These homemade sourdough English muffins are soft, chewy, and filled with those classic nooks and crannies that soak up butter, jam, or even peanut butter. If you’ve ever wanted to try a true sourdough recipe beyond a classic loaf of sourdough bread, this is a great recipe to start with.
Mix the Dough. In a large bowl or the bowl of a stand mixer fitted with a dough hook attachment, combine the active starter, warm milk, honey, and melted butter. Slowly add the flour and salt, mixing until a shaggy piece of dough comes together. You want enough flour so the dough pulls away from the sides of the bowl, but it should still be slightly sticky. Cover with plastic wrap or a tea towel.
1/2 Cup Active Sourdough Starter, 1 Cup Warm Milk, 2 Tablespoons Honey, 2 ½ Cups Flour, 2 Tablespoons Butter, 1 Teaspoon Salt
First Rise. Let the dough rest in a warm place for 8–12 hours. This long first rise (or bulk fermentation) develops flavor and creates the airy texture inside your muffins. The next morning, the top of the dough should look puffy and full of bubbles.
Shape the Muffins. Turn the dough out onto a lightly floured work surface or lightly floured surface. Divide into equal pieces (about 10–12 dough balls). Flatten slightly with your hands. Or you can turn the dough out in one big circle and flatten to ¾-inch and use a biscuit cutter or cookie cutter for perfectly round muffins. Place on a parchment-lined baking sheet (or half sheet pan) dusted with cornmeal.
Cornmeal for dusting
Second Rise. Cover again with a tea towel and allow the muffins a second rise for 1–2 hours until puffy.
Cook on the Griddle. Heat a cast iron skillet, cast iron pan, electric griddle, or non-stick pan over medium-low heat (not too hot — lower is better for even cooking). Cook the muffins in batches, about 5–6 minutes per first side, then flip and cook the second side for another 5–6 minutes. For best results, use medium-low heat throughout so the centers cook through before the outsides brown.

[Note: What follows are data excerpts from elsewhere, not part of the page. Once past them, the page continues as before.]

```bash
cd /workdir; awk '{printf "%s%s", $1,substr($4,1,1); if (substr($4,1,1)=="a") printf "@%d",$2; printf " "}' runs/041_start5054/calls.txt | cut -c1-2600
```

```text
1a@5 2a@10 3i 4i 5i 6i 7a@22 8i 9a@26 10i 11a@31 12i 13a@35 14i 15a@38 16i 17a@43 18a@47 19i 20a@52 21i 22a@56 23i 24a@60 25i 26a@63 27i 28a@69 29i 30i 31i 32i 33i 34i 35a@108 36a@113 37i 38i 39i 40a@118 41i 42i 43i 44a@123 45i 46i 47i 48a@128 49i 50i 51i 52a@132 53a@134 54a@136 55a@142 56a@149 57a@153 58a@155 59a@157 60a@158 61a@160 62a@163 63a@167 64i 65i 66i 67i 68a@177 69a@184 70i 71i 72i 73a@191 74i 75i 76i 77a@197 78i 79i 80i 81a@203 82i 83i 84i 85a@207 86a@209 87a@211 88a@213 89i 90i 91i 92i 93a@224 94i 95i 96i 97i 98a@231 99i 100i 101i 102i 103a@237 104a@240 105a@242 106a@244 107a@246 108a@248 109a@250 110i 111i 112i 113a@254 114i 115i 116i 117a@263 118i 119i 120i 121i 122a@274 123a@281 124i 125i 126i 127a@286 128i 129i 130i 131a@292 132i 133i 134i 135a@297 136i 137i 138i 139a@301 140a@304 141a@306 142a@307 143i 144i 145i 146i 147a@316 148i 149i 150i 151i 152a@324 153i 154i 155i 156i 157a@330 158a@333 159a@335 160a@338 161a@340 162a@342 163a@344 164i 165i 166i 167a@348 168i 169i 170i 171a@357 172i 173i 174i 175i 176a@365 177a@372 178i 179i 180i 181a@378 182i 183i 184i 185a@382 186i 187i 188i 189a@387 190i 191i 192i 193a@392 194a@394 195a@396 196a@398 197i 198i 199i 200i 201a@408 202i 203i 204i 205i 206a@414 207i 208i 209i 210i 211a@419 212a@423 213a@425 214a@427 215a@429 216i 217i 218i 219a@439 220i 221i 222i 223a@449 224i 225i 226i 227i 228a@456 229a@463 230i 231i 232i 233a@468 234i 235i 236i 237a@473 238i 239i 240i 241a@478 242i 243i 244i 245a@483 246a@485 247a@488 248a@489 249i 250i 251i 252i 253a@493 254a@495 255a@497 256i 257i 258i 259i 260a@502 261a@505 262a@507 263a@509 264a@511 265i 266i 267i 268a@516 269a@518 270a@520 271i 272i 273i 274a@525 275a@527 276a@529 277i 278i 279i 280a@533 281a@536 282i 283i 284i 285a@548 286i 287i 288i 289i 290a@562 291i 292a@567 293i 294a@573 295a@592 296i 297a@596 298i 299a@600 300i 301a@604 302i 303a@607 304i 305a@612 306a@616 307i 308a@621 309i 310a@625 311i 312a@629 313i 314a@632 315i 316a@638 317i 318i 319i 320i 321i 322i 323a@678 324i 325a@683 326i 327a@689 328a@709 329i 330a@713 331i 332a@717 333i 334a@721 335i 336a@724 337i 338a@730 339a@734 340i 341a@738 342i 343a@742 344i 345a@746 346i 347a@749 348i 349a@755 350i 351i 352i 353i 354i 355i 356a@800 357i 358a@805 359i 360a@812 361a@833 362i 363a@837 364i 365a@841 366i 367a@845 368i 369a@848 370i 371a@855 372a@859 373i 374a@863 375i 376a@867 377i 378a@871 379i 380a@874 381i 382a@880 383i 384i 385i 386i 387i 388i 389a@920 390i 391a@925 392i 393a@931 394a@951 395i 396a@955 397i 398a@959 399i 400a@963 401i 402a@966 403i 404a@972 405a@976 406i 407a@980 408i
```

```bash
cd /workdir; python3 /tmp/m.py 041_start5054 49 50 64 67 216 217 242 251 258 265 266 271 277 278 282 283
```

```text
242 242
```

Cool and Enjoy. Transfer the cooked muffins to a wire rack to cool slightly. Serve warm with butter, jam, or as the base for Eggs Benedict or breakfast sandwiches.
Resting Time (First Rise + Second Rise): 10–12 hours (overnight bulk fermentation + 1–2 hours for second rise)
Cooking Time: 10 minutes per batch (about 25–30 minutes total depending on pan size)
Servings / Yield: About 10–12 English muffins
Tips for the Best Results
As with any recipe, the type of flour you use, as well as humidity and quality of the starter, will cause each situation to need slightly different amounts of flour. If your English muffins are turning out like pancakes, you need more flour. They should not be flat.
The dough needs to hit a hot cast iron skillet, so that it doesn’t stick. Quickly reduce the heat so they have a chance to rise and cook through without burning.
Room temperature ingredients help the dough rise consistently.
Cornmeal on the cookie sheets or parchment paper keeps the muffins from sticking.
The first long rise brings out that tangy flavor unique to sourdough.
Use a cast iron skillet or frying pan for even browning and the texture of classic English muffins.
For longer storage, keep cooled muffins in an airtight container at room temp for 3 days or freeze for up to 3 months.
Quick Sourdough English Muffins (Baking Soda Shortcut)
If you’re short on time, this easy sourdough recipe skips the second rise and uses baking soda for a quick boost.You can still enjoy warm homemade sourdough English muffins by adding a little baking soda as a shortcut. This acts as one of the leavening agents, giving your dough an extra boost so the muffins puff up nicely on the hot griddle.Here’s how to do it for the best results:
Stir 1 teaspoon baking soda into 2 tablespoons of lukewarm water or milk until dissolved.
Gently knead the mixture into your dough so it’s evenly distributed.
Cook the muffins right away—don’t let them sit, or the quick rise will fizzle out.
If the dough feels runny after you add this. Add a bit more flour. It should be workable, yet not stiff.
It’s a great way to make a fresh batch of sourdough breakfast recipes on a busy morning without waiting overnight.